Iervolino: “Mondragone squadra ostica ma dobbiamo vincere”

Simone Vicidomini– Mancano ventiquattro ore alla partita contro il Mondragone. La formazione isolana ha la grande occasione di confermarsi nei piani alti della classifica e mettere fuori causa la squadra casertana che fino a poche giornate fa era considerata una diretta concorrente per i play-off.

«Affronteremo una squadra costruita per disputare un campionato di vertice e i punti che ha in classifica non rispecchiano quelli che sono i valori del campo, così come altre squadre del girone – commenta Angelo Iervolino –. Sono squadre da prendere con le molle e con concentrazione. Ci aspetta una partita tosta in cui cercheremo di conquistare i tre punti. Il Mondragone è una squadra che può metterci in difficoltà in varie maniere ma, nonostante avessimo l’impegno di coppa, abbiamo cercato di preparare questa partita nel migliore dei modi».

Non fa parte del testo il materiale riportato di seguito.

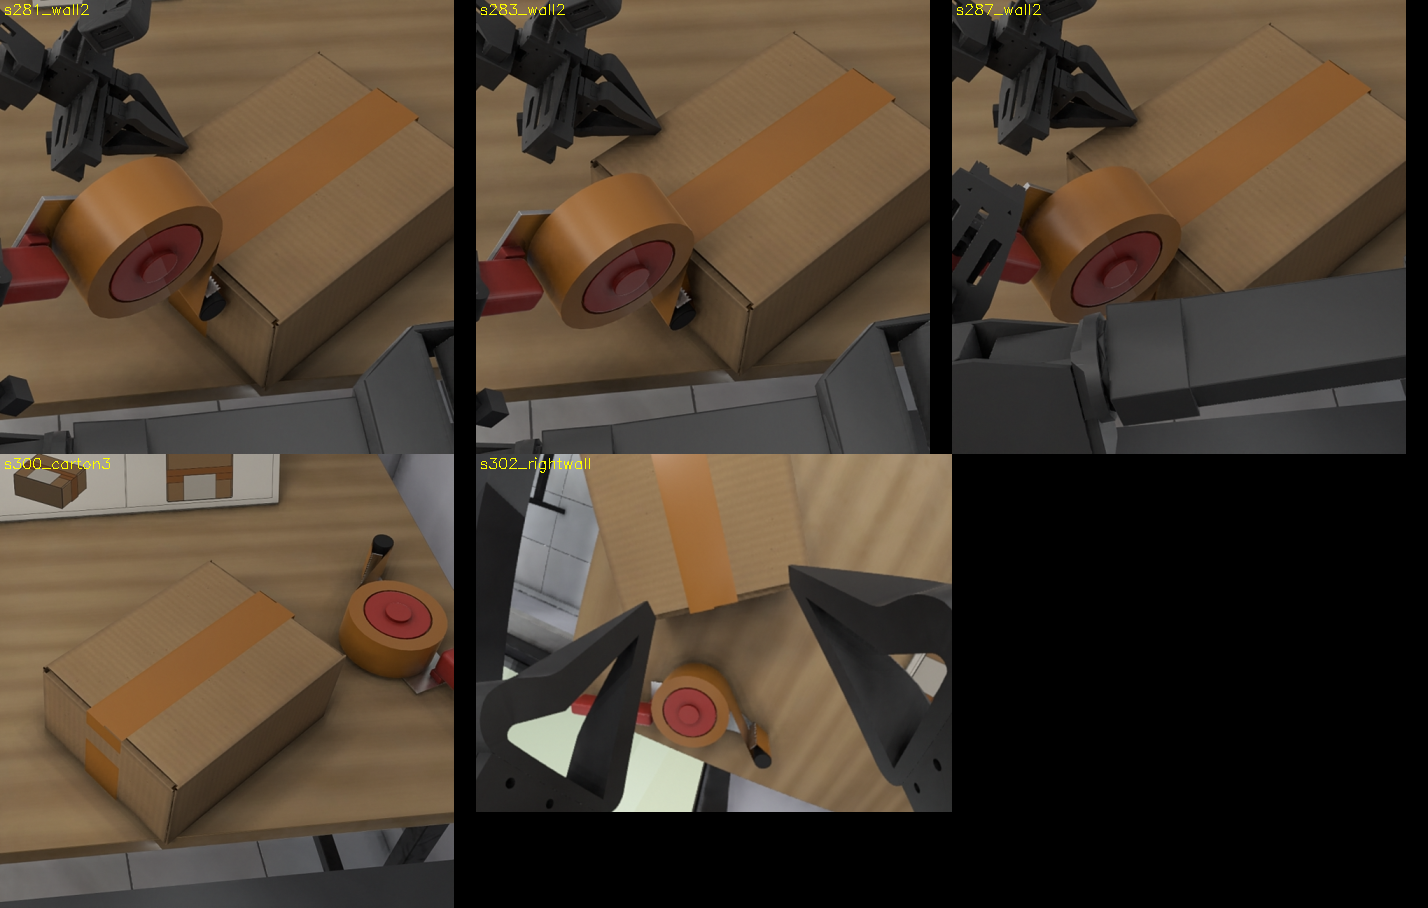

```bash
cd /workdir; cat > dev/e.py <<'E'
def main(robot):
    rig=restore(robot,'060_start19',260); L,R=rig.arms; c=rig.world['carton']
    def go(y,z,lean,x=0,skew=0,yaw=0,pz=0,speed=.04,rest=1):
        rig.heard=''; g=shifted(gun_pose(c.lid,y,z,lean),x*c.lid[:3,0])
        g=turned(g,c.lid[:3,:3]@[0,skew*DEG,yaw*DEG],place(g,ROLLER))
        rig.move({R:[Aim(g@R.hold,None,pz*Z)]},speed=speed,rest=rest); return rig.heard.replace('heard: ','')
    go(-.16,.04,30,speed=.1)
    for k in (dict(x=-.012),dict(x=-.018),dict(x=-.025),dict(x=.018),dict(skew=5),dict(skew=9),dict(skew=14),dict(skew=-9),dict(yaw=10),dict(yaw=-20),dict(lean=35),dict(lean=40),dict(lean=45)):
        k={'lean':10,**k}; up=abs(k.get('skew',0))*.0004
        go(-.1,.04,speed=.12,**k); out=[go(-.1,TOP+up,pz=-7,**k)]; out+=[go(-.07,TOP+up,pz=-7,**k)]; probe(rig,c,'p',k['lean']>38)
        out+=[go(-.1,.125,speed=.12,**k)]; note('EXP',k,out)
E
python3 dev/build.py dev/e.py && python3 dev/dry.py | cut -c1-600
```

Mercoledì in coppa a Saviano l’Ischia è scesa in campo con tanti giovani. Chi si è dimostrato pronto per il campionato? «Nella fattispecie, eravamo forti del 3-1 dell’andata ed era anche un modo per dare spazio a chi in allenamento si sta dimostrando giocatore valido e affidabile. Parlo degli under perché come over anche mercoledì eravamo in pochi – spiega Iervolino –.

Tutti a mio avviso hanno dimostrato di poter far parte della rosa, a prescindere dai minutaggi. Il percorso di crescita passa anche per quello che si fa in settimana. Ci prendiamo il merito e la soddisfazione che tra coppa e campionato sono andati in campo 26 calciatori. E’ importante che i ragazzi capiscano che c’è la nostra fiducia e quella della società».

Alla luce del passo falso di Mugnano e visto che la classifica è abbastanza corta, si può dire che col Mondragone i tre punti sono obbligatori? «Con il Mondragone vogliamo vincere. Siamo agli sviluppi iniziali, il campionato è lungo, abbiamo visto che mercoledì in coppa la Puteolana è uscita. La stanchezza, gli infortuni ecc. possono sovvertire tutto quello che è stato finora scritto. Se quello di sabato scorso è stato un punto perso o guadagnato, potremo saperlo solo più avanti, disperandoci o rallegrandoci di quel risultato. Avremo di fronte squadre importanti come Mondragone prima e Maddalonese poi e cercheremo di stare lassù, in scia nella parte alta della classifica».

Al fianco di Iervolino c’è Angelo Arcamone, un attaccante che, appena sarà in grado di giocare, potrà dare un contributo al reparto avanzato. «Sono contento per Angelo, un ragazzo che mette tanta passione e professionalità in quello che fa. E’ motivante anche per lui far parte del gruppo a tempo pieno. Ha iniziato un percorso atletico, riabilitativo dal punto di vista muscolare e dalla settimana prossima cercheremo di metterlo in carreggiata a livello metabolico – continua Iervolino –.

E’ importante che lui sia partecipe, parte di un gruppo che lotta e che vuole raggiungere traguardi importanti. Quando sarà a disposizione? Tra una settimana inizierà un lavoro metabolico, poi dipenderà da come risponderà il suo fisico che, lo sappiamo tutti, è imponente. Potrebbe esserci una sorpresa così come volerci qualche giorno in più».

La mancanza di un uomo di peso in avanti ha penalizzato molto la squadra in alcune partite? «Alcune volte abbiamo faticato a fare gol, è successo con il S.Antonio Abate, con il risultato sbloccato sul finire ma dopo aver costruito tantissime palle-gol. Col Neapolis stesso discorso. Comunque gli uomini che si sono alternati come prima punta, De Luise e Invernini, hanno fatto bene.

Il rientro di Arcamone ci dà più tempo di recupero per chi ha giocato per tanti minuti. Anche questo ci ha un po’ penalizzato. A prescindere dalle assenze che in una stagione ci possono stare. Mercoledì scorso per far riposare un calciatore che finora aveva sempre giocato come Buono, ho preferito adattare un compagno in un ruolo diverso. Il pericolo è dovuto alle tante gare giocate con grande ritmo e intensità. E’ ovvio che in alcuni momenti la fatica si può pagare».

Anche contro il Neapolis l’eccessiva frenesia, la foga negli ultimi sedici metri non ha aiutato. «E’ una caratteristica mentale che la squadra si porta con sé e su cui stiamo lavorando da inizio stagione – replica Iervolino –. La squadra ha bisogno di sbloccare la partita per essere tranquilla. Questo avviene perché è una squadra giovane, mentre una “attempata” comprende meglio che bisogna avere pazienza. Ci stiamo lavorando e un po’ alla volta acquisiranno questo aspetto, speriamo già da domenica».